Uma delas foi Muise. Em 2007, depois de dois anos usando as cobiçadas asas de anjo no desfile da Victoria's Secret, a jovem de 19 anos foi convidada para jantar com Razek. Ela conta que estava animada em cultivar uma relação profissional.

Razek foi pegá-la em um carro com motorista. No caminho para o restaurante, ele tentou beijá-la, contou ela. Muise o rejeitou; Razek insistiu.

Durante meses, ele lhe enviou e-mails íntimos, lidos pelo "The Times". Em certo momento, sugeriu que fossem juntos para sua casa em Turks e Caicos. Outra vez, pediu que Muise o ajudasse a encontrar uma casa na República Dominicana que pudessem compartilhar. "Preciso de um lugar sexy para te levar!", escreveu ele.

Muise manteve um tom educado em seus e-mails, tentando proteger sua carreira. Quando Razek pediu que ela viesse à sua casa em Nova York para jantar, Muise disse que a perspectiva de jantar sozinha com Razek a deixou desconfortável; ela não compareceu.

Então, descobriu que, pela primeira vez em quatro anos, a Victoria's Secret não a havia escalado para seu desfile de 2008.

'Uma jornada voyeurística'

Russell James era um dos fotógrafos da Victoria's Secret. A empresa às vezes lhe pagava dezenas de milhares de dólares por dia, de acordo com os contratos revisados pelo "The Times".

Ao fim das sessões com as modelos, James às vezes perguntava se elas poderiam ser fotografadas nuas, de acordo com modelos e executivos da L Brands. James era popular; ele tinha um dom para fazer as mulheres se sentirem confortáveis. Além disso, tinha uma relação próxima com Razek. Elas muitas vezes consentiam.

As sessões de fotos de nudez não eram cobertas pelos contratos das modelos com a Victoria's Secret, o que significava que não eram pagas pelo trabalho extra.

Em 2014, James publicou um livro, "Angels", que incluía algumas das fotos das modelos nuas. Elas concordaram em ter suas fotos no livro, de acordo com Martin Singer, advogado de James.

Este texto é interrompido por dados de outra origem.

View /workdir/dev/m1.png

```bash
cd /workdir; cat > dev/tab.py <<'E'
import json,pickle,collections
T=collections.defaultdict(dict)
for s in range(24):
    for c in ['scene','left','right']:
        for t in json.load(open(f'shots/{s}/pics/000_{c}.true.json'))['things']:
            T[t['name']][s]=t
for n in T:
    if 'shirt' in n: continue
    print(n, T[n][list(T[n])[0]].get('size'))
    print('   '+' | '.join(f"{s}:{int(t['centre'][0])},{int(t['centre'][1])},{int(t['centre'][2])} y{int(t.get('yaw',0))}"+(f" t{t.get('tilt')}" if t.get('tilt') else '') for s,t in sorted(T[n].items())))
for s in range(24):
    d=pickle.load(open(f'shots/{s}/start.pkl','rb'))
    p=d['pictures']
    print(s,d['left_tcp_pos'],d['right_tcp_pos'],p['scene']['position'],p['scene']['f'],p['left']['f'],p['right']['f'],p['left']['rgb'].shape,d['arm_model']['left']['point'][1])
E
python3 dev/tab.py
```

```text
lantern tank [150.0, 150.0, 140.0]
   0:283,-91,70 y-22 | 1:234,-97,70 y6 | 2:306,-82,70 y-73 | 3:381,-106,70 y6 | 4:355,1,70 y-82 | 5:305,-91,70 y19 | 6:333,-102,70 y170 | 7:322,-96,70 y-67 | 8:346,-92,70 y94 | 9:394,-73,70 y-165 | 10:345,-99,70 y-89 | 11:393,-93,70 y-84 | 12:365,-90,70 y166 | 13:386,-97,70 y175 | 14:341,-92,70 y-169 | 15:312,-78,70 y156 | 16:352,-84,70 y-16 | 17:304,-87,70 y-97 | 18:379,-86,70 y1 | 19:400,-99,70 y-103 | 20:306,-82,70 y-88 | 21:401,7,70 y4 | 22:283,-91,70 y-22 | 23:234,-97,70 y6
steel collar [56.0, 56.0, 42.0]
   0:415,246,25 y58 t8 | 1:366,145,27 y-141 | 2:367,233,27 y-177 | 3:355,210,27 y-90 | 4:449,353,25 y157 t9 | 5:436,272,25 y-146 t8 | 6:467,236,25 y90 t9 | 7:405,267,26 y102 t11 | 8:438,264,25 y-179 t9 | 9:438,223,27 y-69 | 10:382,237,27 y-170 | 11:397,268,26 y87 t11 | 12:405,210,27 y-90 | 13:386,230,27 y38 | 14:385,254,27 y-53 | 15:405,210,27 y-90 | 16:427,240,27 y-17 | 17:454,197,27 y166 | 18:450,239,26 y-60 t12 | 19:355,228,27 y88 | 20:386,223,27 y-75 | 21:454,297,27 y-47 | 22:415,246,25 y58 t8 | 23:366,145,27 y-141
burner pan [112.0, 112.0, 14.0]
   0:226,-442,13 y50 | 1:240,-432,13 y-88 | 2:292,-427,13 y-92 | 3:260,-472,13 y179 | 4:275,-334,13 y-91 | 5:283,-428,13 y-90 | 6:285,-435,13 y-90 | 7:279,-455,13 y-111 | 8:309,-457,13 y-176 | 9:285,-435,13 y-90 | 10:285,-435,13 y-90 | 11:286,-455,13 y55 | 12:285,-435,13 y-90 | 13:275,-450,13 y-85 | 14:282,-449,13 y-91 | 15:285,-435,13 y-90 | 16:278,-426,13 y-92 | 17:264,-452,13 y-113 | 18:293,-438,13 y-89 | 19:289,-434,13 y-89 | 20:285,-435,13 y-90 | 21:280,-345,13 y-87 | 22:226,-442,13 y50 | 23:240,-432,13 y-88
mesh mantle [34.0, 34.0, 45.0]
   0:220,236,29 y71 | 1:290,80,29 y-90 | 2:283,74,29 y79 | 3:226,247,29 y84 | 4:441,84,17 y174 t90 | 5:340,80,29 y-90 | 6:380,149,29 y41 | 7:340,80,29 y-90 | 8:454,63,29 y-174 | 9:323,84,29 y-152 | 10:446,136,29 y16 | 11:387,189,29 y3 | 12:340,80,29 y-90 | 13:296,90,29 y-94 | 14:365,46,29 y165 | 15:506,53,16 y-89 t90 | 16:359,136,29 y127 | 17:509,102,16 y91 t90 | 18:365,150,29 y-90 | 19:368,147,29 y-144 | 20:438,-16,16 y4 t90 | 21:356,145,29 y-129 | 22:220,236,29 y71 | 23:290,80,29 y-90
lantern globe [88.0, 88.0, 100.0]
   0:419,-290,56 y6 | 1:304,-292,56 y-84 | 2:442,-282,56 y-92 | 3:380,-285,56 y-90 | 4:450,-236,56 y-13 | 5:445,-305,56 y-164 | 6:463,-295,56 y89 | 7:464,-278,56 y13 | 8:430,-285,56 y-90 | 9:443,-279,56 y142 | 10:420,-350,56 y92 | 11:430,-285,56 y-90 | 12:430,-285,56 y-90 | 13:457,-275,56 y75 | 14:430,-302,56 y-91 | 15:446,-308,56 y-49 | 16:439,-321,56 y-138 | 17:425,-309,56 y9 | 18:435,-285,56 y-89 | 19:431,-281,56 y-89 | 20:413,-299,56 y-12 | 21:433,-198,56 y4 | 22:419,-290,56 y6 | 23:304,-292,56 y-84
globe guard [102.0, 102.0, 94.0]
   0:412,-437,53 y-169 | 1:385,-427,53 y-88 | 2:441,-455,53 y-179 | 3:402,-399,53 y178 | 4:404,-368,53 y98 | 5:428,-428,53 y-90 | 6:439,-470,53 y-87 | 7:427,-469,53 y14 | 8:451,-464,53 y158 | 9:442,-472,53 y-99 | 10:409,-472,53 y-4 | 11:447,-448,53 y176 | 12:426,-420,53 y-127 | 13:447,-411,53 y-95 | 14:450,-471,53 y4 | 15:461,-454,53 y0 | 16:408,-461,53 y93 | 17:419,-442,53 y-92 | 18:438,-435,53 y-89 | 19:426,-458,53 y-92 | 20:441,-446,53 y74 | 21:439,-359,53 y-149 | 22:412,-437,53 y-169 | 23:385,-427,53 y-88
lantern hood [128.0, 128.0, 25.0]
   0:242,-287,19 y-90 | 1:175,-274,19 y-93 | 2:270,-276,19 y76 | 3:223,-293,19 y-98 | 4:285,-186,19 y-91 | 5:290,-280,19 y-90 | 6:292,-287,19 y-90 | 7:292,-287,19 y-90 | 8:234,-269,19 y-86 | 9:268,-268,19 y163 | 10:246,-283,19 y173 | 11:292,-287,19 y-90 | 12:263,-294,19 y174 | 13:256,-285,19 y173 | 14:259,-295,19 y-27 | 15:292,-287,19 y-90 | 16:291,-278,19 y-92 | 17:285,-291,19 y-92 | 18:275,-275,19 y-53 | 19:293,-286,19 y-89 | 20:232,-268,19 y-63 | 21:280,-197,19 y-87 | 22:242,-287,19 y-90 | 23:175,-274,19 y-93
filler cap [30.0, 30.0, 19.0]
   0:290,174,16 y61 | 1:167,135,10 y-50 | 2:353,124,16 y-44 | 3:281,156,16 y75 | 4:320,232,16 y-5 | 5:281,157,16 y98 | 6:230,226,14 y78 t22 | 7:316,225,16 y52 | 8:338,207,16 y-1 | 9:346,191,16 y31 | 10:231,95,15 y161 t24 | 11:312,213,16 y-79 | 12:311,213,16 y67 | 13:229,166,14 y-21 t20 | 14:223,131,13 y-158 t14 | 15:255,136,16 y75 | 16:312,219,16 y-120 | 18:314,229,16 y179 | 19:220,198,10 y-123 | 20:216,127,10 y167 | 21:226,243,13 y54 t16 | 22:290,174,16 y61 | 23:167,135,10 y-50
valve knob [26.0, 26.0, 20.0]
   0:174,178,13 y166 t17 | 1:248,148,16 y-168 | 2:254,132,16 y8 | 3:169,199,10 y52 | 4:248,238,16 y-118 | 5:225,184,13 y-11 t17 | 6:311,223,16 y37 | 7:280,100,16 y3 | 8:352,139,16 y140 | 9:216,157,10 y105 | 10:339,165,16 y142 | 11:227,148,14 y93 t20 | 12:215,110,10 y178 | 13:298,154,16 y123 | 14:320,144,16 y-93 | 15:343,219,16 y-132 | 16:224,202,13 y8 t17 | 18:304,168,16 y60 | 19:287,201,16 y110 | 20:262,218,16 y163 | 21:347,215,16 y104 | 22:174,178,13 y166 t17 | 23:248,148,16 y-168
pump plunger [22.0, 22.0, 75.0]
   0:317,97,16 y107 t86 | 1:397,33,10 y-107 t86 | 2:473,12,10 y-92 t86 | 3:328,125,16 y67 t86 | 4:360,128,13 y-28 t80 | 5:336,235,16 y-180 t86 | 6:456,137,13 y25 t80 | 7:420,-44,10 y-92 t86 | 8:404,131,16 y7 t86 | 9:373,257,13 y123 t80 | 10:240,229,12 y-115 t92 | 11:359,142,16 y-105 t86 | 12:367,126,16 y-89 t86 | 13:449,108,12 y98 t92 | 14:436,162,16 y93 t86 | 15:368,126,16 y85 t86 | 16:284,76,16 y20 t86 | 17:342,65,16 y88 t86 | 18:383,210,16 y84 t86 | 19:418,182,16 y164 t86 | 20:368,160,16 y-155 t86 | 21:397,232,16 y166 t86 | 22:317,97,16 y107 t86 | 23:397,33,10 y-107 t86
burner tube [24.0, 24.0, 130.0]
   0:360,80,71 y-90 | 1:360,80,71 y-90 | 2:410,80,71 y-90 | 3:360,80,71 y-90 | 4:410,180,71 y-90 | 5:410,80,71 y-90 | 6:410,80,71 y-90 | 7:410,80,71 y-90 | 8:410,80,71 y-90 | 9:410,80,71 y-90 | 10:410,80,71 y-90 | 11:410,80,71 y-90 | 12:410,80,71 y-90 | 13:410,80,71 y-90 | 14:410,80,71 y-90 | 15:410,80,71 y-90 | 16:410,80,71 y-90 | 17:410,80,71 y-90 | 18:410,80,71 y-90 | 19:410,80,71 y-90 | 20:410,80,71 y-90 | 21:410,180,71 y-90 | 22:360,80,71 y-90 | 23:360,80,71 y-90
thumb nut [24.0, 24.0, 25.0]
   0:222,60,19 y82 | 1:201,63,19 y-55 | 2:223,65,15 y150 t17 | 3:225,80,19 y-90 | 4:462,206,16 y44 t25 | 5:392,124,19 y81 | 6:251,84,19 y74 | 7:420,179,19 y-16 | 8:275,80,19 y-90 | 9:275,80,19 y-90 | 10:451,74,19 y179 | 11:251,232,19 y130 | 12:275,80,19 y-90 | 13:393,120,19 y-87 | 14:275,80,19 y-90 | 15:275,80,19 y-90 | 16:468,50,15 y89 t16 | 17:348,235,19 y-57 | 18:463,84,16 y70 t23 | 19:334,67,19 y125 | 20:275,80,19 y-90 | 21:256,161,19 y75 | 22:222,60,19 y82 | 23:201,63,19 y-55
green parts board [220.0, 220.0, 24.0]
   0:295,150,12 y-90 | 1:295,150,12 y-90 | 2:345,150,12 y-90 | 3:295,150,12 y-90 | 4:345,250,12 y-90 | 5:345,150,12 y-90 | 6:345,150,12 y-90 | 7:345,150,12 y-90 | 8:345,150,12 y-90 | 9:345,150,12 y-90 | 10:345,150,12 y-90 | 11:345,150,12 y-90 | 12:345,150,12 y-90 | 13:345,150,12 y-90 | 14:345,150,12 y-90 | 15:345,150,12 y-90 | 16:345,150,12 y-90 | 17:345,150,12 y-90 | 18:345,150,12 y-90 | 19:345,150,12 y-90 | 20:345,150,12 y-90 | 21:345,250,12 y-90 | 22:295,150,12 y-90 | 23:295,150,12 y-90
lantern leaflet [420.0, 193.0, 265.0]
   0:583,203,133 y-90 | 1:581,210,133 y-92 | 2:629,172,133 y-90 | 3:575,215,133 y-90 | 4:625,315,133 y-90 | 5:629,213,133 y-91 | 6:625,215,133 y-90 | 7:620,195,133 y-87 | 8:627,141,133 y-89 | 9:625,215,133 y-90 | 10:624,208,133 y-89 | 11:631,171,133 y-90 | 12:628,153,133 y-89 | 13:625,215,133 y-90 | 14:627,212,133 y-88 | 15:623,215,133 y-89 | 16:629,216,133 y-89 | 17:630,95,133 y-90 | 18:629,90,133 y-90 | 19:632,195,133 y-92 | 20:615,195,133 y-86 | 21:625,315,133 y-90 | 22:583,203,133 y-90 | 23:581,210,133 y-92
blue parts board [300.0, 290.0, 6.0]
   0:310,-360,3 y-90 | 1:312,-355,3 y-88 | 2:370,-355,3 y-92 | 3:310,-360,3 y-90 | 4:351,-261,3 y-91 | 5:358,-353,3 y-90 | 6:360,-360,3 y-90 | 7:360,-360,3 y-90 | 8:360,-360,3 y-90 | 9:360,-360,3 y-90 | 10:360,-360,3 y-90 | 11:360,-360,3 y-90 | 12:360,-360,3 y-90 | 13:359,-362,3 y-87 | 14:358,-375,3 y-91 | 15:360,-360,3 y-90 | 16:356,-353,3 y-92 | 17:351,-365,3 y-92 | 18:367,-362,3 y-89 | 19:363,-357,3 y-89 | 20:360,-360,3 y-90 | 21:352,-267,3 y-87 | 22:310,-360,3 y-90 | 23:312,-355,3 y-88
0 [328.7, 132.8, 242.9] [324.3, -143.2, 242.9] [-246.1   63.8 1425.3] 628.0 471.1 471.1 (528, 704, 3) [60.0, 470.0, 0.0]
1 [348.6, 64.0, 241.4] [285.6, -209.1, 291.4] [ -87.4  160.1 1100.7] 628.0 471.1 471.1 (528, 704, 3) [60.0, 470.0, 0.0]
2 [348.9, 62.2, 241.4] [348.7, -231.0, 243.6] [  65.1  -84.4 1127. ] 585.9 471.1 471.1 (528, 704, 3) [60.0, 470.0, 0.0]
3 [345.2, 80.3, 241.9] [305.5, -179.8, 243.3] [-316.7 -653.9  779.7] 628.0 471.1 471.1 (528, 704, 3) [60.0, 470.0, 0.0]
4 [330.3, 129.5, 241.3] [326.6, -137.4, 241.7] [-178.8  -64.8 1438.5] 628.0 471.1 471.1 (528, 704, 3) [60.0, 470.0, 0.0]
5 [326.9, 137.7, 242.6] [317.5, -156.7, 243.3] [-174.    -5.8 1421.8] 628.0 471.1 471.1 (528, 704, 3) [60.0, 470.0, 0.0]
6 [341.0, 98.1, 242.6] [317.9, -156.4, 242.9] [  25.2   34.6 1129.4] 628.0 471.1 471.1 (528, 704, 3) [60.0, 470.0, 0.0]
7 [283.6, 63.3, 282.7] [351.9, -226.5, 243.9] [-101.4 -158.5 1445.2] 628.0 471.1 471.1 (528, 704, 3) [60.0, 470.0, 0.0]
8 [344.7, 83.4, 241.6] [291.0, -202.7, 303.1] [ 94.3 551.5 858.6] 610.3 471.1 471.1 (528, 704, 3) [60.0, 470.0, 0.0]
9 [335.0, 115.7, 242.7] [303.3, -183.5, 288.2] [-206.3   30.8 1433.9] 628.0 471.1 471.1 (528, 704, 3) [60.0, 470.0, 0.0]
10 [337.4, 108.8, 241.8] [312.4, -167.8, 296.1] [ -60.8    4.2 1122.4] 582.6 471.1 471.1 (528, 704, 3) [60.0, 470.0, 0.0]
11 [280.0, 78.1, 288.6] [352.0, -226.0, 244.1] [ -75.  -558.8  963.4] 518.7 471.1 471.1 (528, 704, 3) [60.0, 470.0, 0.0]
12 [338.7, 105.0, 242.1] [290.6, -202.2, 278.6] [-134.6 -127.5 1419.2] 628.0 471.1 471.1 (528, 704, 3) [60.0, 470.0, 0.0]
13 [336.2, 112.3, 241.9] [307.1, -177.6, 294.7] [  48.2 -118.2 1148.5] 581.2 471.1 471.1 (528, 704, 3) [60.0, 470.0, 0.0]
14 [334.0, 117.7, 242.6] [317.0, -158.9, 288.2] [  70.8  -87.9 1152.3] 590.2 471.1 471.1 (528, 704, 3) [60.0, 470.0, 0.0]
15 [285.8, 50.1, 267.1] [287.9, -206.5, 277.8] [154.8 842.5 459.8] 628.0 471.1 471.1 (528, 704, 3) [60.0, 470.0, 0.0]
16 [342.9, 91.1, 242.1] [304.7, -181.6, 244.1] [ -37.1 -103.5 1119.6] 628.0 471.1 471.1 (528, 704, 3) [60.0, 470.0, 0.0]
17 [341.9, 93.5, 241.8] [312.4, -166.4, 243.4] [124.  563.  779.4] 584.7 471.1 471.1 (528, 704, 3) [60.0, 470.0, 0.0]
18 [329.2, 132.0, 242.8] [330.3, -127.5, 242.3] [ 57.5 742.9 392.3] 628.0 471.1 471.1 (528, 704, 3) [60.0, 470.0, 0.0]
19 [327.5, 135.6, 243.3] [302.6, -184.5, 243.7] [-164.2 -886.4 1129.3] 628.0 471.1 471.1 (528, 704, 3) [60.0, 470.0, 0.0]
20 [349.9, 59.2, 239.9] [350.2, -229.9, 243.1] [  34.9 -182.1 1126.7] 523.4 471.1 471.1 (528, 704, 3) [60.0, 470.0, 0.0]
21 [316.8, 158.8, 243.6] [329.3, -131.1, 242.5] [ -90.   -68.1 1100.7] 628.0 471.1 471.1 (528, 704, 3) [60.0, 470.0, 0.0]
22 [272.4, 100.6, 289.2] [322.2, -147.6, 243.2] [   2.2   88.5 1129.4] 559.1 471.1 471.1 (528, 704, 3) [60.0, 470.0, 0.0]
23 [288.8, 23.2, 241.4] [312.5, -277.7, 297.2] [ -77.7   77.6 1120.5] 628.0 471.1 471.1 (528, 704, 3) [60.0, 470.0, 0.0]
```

Duas versões dos livros atualmente são vendidas no site de James por US$ 1.800 e US$ 3.600. A Victoria's Secret organizou um evento de lançamento para "Angels" durante a Semana de Moda de Nova York em 2014. Entre os participantes estavam supermodelos e a executiva-chefe da empresa na época, Sharen Turney.

"Esse amplo volume oferece uma visão pessoal e sem precedentes das sessões de fotos mais íntimas de James. Os leitores serão levados em uma jornada voyeurística a um mundo de provocação sutil", diz a orelha do livro, observando que James conheceu muitas das mulheres durante seus 15 anos trabalhando para a Victoria's Secret.

Em certo momento, uma versão em tamanho de pôster de uma das fotos do livro foi exibida em uma loja da Victoria's Secret em Las Vegas. O agente da modelo reclamou com a empresa, dizendo que a foto de sua cliente estava sendo usada na loja sem o consentimento dela. James também reclamou disso e pediu que a foto fosse removida, de acordo com Singer. A empresa assim o fez.